O que me traz aqui hoje é a intenção de transmitir algumas informações sobre um assunto delicado e complexo: Eleições 2014. Como assim? Eu, assim como qualquer brasileiro, sempre fiquei intrigado com o fato de que nós, brasileiros, termos desenvolvido o sistema eleitoral mais rápido e inexpugnável de todo o Mundo. Como programador, sempre fui fascinado pela forma ágil e segura que nossas eleições ocorriam e tinham os resultados apurados, embora o código fonte das urnas eletrônicas nunca tivesse sido revelado. Como nós estávamos errados! Meus objetivos com este artigo são claros e definidos. Primeiramente, quero explicar a você as diferenças tecnológicas entre as urnas eletrônicas. A seguir, citarei alguns acontecimentos ocorridos em 2010 e 2012. Espero que esteja pronto para abrir a caixa-preta das urnas biométricas. Vamos lá.

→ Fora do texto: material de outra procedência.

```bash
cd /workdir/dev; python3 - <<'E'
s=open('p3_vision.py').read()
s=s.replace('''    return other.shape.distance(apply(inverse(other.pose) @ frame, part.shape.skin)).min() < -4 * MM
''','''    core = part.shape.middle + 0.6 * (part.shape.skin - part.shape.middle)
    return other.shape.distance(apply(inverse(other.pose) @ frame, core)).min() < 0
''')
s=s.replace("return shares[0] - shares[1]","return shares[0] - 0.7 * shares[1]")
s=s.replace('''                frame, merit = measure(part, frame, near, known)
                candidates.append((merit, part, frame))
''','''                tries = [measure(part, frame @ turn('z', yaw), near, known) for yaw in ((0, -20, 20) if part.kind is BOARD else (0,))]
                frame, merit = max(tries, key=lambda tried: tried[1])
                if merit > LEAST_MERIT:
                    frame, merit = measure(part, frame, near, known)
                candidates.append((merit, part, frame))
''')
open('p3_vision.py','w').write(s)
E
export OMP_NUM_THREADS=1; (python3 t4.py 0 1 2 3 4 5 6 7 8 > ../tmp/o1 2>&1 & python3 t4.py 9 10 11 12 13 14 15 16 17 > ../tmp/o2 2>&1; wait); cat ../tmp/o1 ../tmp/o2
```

Não questiono a seriedade e a boa intenção do algumas pessoas do TSE de garantir o sucesso do processo eleitoral brasileiro, promovendo a democracia. Infelizmente, nem todos tem a mesma intenção.Igualmente, a imparcialidade dos mesmos ministros nas decisões no STF, em 2013, foi discutível e são eles que compõe o TSE. Da mesma forma que nós não podemos atacar nosso Poder Legislativo por termos crápulas, escroques e pilantras, embrulhados em ternos caros, no Congresso Nacional ( pois os colocamos lá), nós também não podemos culpar apenas o TSE pelas fraudes ocorridas em vários municípios brasileiros.  Mas, será que nós os colocamos no Congresso mesmo? E é sobre isto que falaremos hoje. Temos, no Brasil, outro problema sério e que aflige todos os serviços públicos: a TERCEIRIZAÇÃO. Além disso, temos que lembrar que somos um dos poucos países onde os legisladores é que fazem as leis eleitorais e quem as aplicam são os mesmos que a fiscalizam.

A terceirização a que me referi acima, consiste na estratégia de reduzir custos e vínculos empregatícios por meio da contratação de empresas, ao invés de pessoas, para realizar uma tarefa específica que não representa sua atividade principal. Explico. Você tem uma loja de celulares e, ao invés de contratar um segurança, contrata uma empresa de segurança por um valor teoricamente menor. Você está confiando a segurança de sua empresa a uma pessoa que você não conhece, não imagina se tem ou não antecedentes criminais e que vai receber uma pequena fração do que você pagou à empresa de segurança. Qual é a motivação que ele tem para defender os interesses da sua loja? Não precisa responder. Na teoria e em algumas empresas PRIVADAS, funciona muito bem. Entretanto, para o serviço público é um FRACASSO TOTAL. Em primeiro lugar, é a ferramenta perfeita para o nepotismo e corrupção. “Eu não contratei, foi a empresa que presta serviços que contratou minha família”. Ou ainda, “Eu faço você ganhar a licitação e, em troca, você me passa os 10% do valor do contrato, certo?”. O problema fica mais sério quando são gastos milhões em um sistema de segurança em uma votação e ele é montado por um terceirizado que recebe R$300,00 e que, na semana seguinte, já desapareceu. Mas, voltemos à urna.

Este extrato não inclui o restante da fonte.